The Scarlet Papers. Matthew Richardson

A proper espionage book in the style of writers such as DeMille and Ludlum.

Like all of the best books that have a historical element Richardson has used factual events, and some strong rumours to weave a brilliant fictional tale.

The Cold War is over but the British Secret Services still feel the humiliation of the Cambridge Five. There have been rumours for decades that there was at least one other double agent working for the Russians.

So when the legendary Spy Master Scarlet Queen contacts Max Archer with information on the “6th Man” he is more than intrigued.

Max is a 42 year old, History Lecturer at the London School of Economics. He’s had books published on the history of espionage and specialises in the Cold War era.

The problem is his life is in crisis.
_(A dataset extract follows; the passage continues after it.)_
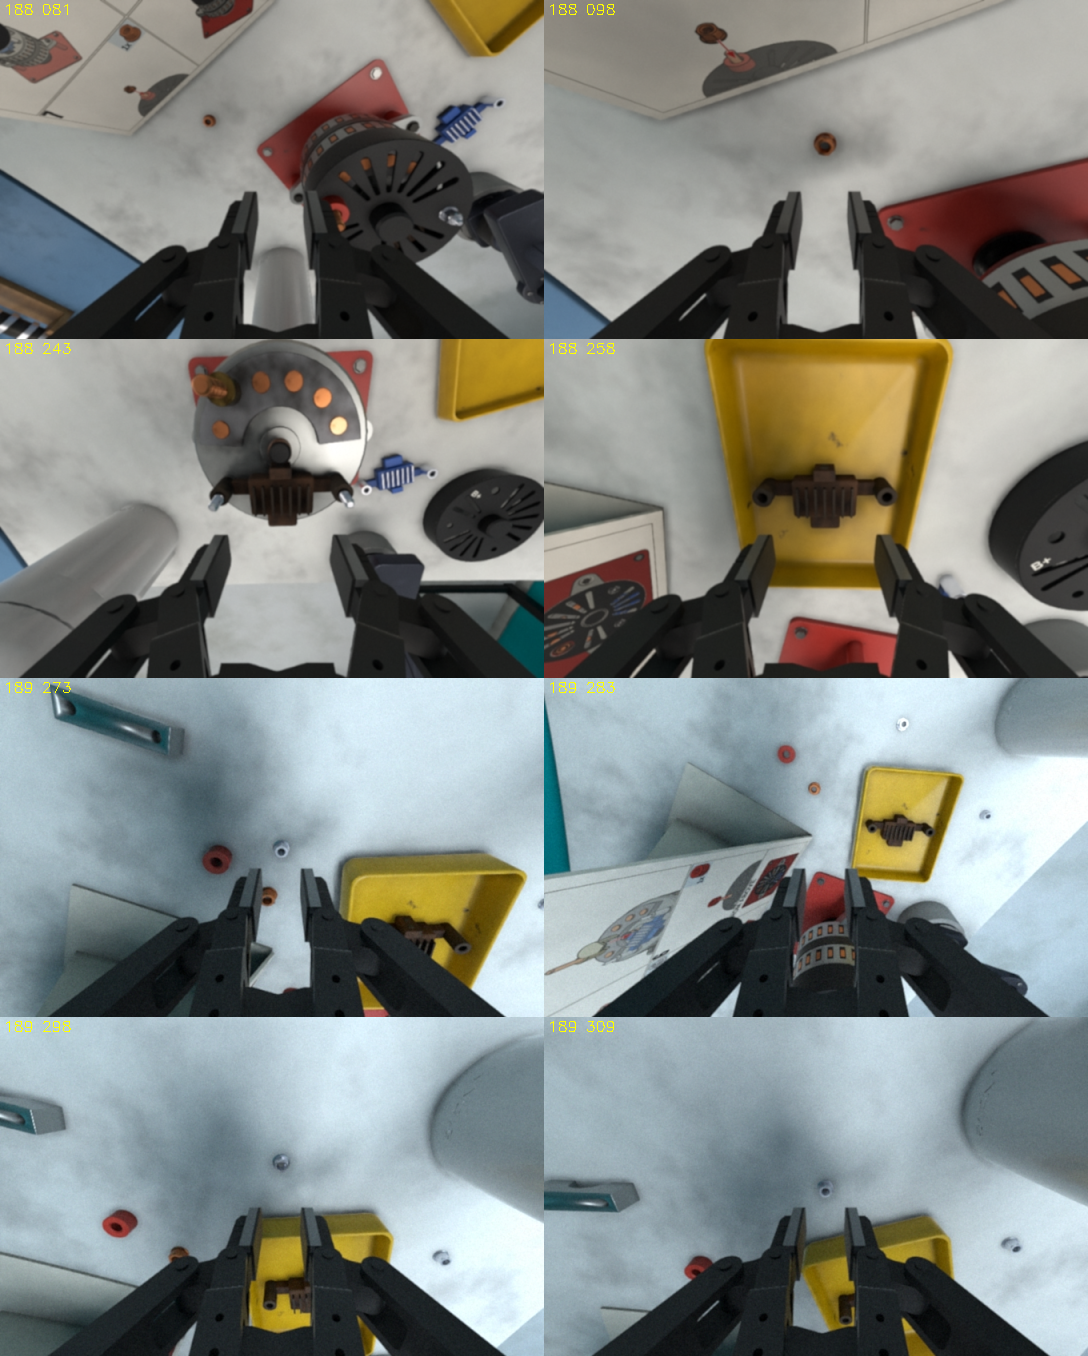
His wife just left him and got pregnant, his Professorship isn’t materialising, his publisher is chasing him for his latest book.

When Scarlett contacts him he sees it first as the way to improve his life. Then he realises that to write and publish the book would be breaking the National Secrets Act and has a wobble about writing it.

At first Scarlett drips him information.

He demands more.

The Secret Services are aware of what’s happening and are in turmoils about if to stop the book being written, and if so how they are going to stop it.

A great read based in the modern day but with throwbacks to Scarlett’s career.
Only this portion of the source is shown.